Vitis
vinifera L.
Standardized Common
Name: Grape
Family: Vitaceae
Taxonomy: Vitis
includes about 65 species, which are widely distributed in the Northern
Hemisphere. Nearly a dozen species have been cultivated for their edible
fruits. Vitis vinifera is by far the most important of these; it is
cultivated nearly worldwide, and numerous distinctive cultivars exist.
Description: Woody climbing
vines, to 35 m high (usually pruned and trained to a much lesser height); bark
shredding; foliage leaves alternate, with single tendrils opposite some leaves;
at least every third node lacking a tendril; tendrils slender, once or twice
branched, to >30 cm long. Leaves 5–15 cm long, orbicular and palmately
lobed, or rarely reniform and unlobed; base cordate, or nearly truncate if
unlobed; lobe apices broadly acute to obtuse; margins coarsely and irregularly
serrate-dentate to serrate; main venation palmate; upper surface glabrous,
sometimes pubescent over veins; lower surface glabrous to pubescent.

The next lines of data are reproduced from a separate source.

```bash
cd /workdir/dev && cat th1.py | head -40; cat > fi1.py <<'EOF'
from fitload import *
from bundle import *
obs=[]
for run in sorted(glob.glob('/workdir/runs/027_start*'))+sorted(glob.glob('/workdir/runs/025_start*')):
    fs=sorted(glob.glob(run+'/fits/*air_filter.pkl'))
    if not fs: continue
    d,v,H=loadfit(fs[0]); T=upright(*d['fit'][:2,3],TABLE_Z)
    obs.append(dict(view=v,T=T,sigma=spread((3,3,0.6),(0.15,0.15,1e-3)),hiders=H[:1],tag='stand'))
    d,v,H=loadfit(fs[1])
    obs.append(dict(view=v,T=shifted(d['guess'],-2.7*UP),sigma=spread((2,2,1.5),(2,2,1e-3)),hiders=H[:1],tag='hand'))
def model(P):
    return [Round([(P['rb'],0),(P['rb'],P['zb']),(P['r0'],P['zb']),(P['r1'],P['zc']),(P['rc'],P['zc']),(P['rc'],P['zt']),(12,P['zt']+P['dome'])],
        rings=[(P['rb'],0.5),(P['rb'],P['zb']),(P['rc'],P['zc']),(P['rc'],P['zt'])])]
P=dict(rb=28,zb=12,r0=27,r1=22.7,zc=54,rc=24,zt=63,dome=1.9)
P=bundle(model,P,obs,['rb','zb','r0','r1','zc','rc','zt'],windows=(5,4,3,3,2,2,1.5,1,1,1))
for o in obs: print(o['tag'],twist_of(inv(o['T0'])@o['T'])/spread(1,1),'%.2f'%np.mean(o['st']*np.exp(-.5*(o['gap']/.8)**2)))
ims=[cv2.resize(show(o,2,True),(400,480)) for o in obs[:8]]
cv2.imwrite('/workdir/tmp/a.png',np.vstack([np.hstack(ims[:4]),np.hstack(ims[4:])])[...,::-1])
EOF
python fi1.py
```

Inflorescences lateral, opposite the leaves, paniculate, many-flowered; flowers
hermaphroditic or unisexual and plants dioecious (in wild plants). Flowers
small, greenish; sepals 5, fused into slightly 5-lobed cup; petals 5, ca. 5 mm
long, free at base but fused at apex, deciduous; stamens 5. Fruit a fleshy,
juicy berry, yellowish to red, purple or black, 6–30 mm long, oblong to
ellipsoid or globose; seeds absent or 1–2(–3) per fruit, often reduced.
Parts
in Commerce:
Seed (in addition to fruit, juice, skins, and derived products)
Identification:
- Pear-shaped to
ovoid with a distinct narrow end or beak, moderately flattened, often
irregularly shaped depending upon number of seeds in fruit
- Size varies
among cultivars, usually (4.5–)5.5–8(–11) mm long
- Surface hard,
deep brown
- Broad end
emarginate (notched)
- One broad side
has a prominent longitudinal ridge (raphe) with a groove on either side
- Opposite side of
seed has groove running from apical notch to a circular scar (“chalazal
knot”) in middle of seed surface
- Narrow sides of
seed smoothly curved
Adulterants: Grape seed is always
harvested from cultivated grapes, so confusion of identity is essentially
impossible. Some cultivars produce an excessive number of undeveloped sterile
seeds, which float in water, whereas good seeds sink. Aside from V. vinifera
itself, the native V. rotundifolia Michx. (Muscadine Grape) is the most
commonly cultivated species of Vitis in North America. Its seeds are
oblong with a short beak and several conspicuous transverse ridges on the
sides.
References:
International Plant Genetic Resources Institute. Descriptors
for Grapevine (Vitis spp.). Rome: IPGRI; 1997.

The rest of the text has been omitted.